A patent grants an inventor the rights to exclude others from making & using the invention for 20 years. Patents are critical in protecting the intellectual efforts of inventors, and thus in encouraging and promoting inventions. Such a 20 year monopoly, however, may impose disproportionately high social costs, particularly because the patenting mechanisms are often imperfect and may be abused. In addition, in the information age, where economical & commercial activities transact in a much faster pace than in the industrial age, the values of patents and thus the incentives they provide are often insufficient to justify the associated costs.

To better appreciate the roles of the patent system in the information age, I have discussed generally some of its pros & cons in this posting.
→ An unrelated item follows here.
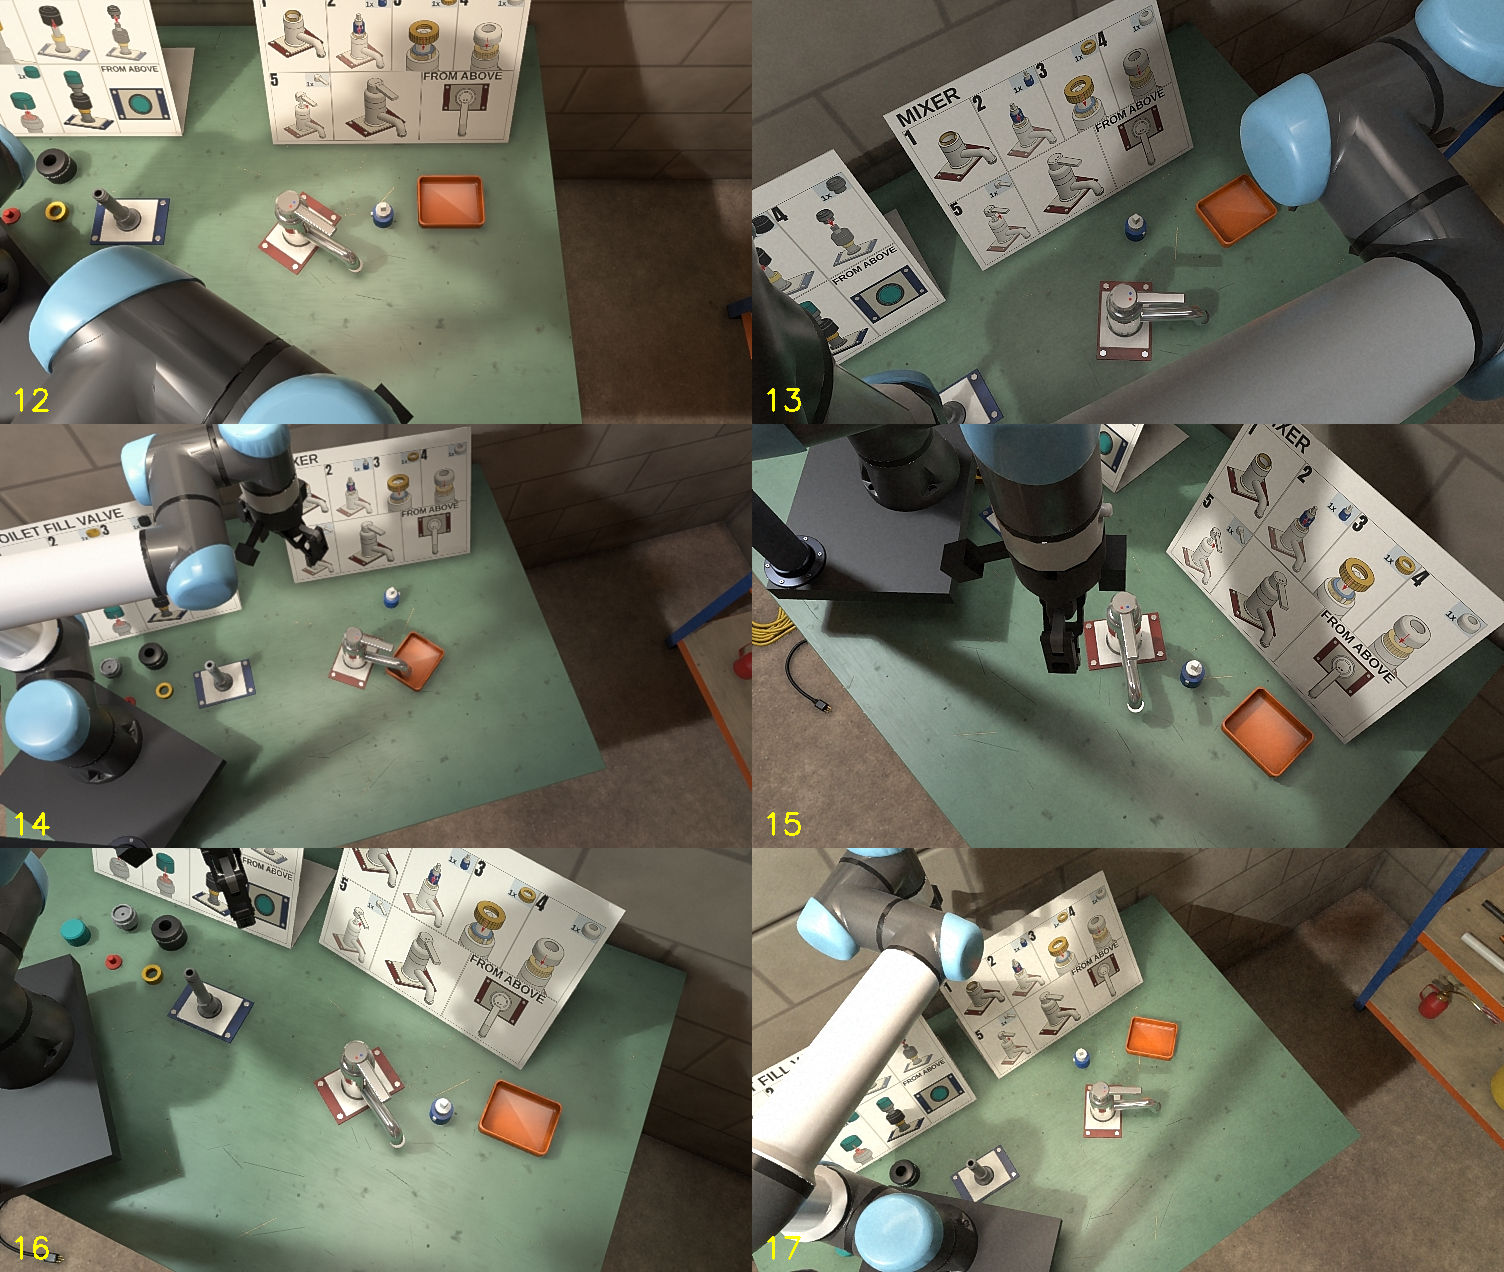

Hopefully, I’ll be able to elaborate on some of the specific points in future postings.


  • Provide incentives to invent: This is the primary goal of patents, explicitly authorized by the US Constitution to “promote the progress of science and useful arts”. Because of the high upfront costs to obtain patents and the uncertain returns on the investments, however, the incentives can be weak. (In the finance parlance, the present value of potential future cash flows from a patent is very small, because the discount rate applicable to the cash flows needs to be high enough to adequately factor in the high uncertainty in rewards. See, “Fixing Patent Boundaries” by Tun-Jen Chiang, accessible here.)
  • Encourage invention disclosure: An inventor may not have to disclose her inventions, if it’s viable to keep them as trade secrets. Invention disclosure, however, benefits the society by allowing others access to the invention. Therefore, called the “patent bargain”, an inventor is awarded a 20 year patent monopoly in exchange for disclosing her invention. For the information industries (ie, software), it is generally difficult to reverse engineer a software and thus feasible to effectively maintain trade secrets. (See, eg, here.) The flip side of the coin is that it will be difficult or costly for a software patent holder to detect infringements of the software invention, deterring inventors from seeking patent protections. The patent bargain therefore may not be sufficient to effectively encourage disclosure in the software industries.